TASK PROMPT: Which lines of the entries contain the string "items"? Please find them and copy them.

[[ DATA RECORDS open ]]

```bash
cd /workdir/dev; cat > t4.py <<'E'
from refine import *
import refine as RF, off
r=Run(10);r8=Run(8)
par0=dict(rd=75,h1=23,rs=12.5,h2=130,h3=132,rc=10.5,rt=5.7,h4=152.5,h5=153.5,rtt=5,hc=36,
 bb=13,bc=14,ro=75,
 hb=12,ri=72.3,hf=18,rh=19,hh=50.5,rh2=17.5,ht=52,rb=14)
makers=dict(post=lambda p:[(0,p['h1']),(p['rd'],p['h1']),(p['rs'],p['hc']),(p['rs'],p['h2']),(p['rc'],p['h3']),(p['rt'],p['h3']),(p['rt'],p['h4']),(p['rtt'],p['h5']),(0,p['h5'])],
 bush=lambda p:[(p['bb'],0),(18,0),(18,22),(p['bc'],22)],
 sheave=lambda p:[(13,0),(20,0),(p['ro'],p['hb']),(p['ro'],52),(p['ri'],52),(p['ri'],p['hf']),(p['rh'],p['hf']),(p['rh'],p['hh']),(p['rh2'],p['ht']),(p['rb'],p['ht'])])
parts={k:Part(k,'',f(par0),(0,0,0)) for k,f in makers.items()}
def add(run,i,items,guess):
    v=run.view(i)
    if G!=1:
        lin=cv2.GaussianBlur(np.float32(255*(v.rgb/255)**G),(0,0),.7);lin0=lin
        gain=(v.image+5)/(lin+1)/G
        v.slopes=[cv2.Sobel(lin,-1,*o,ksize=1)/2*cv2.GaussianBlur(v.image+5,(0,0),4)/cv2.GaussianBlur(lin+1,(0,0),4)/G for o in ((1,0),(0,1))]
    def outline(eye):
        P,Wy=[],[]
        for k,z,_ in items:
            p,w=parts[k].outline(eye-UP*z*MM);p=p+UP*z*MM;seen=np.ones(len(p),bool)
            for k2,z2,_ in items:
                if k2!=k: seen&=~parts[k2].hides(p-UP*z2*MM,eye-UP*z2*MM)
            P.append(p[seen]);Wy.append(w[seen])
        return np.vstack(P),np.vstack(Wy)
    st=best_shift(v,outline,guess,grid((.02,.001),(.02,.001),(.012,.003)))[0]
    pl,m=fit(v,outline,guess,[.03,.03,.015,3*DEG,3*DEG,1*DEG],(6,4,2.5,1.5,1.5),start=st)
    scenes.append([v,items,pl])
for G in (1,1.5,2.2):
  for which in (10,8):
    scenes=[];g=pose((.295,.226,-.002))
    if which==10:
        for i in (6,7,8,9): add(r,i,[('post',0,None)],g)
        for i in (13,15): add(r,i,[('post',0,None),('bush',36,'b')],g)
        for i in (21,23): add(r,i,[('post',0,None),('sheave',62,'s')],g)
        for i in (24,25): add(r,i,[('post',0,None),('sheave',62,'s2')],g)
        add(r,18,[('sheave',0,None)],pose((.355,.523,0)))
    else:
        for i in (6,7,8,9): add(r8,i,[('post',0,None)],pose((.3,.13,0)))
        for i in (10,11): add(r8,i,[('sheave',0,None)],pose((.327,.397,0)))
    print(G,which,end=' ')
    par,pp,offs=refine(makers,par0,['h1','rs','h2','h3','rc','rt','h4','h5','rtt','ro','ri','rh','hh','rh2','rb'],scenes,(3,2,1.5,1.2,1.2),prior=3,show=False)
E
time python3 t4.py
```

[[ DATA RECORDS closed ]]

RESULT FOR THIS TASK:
parts={k:Part(k,'',f(par0),(0,0,0)) for k,f in makers.items()}
def add(run,i,items,guess):
        for k,z,_ in items:
            for k2,z2,_ in items:
    scenes.append([v,items,pl])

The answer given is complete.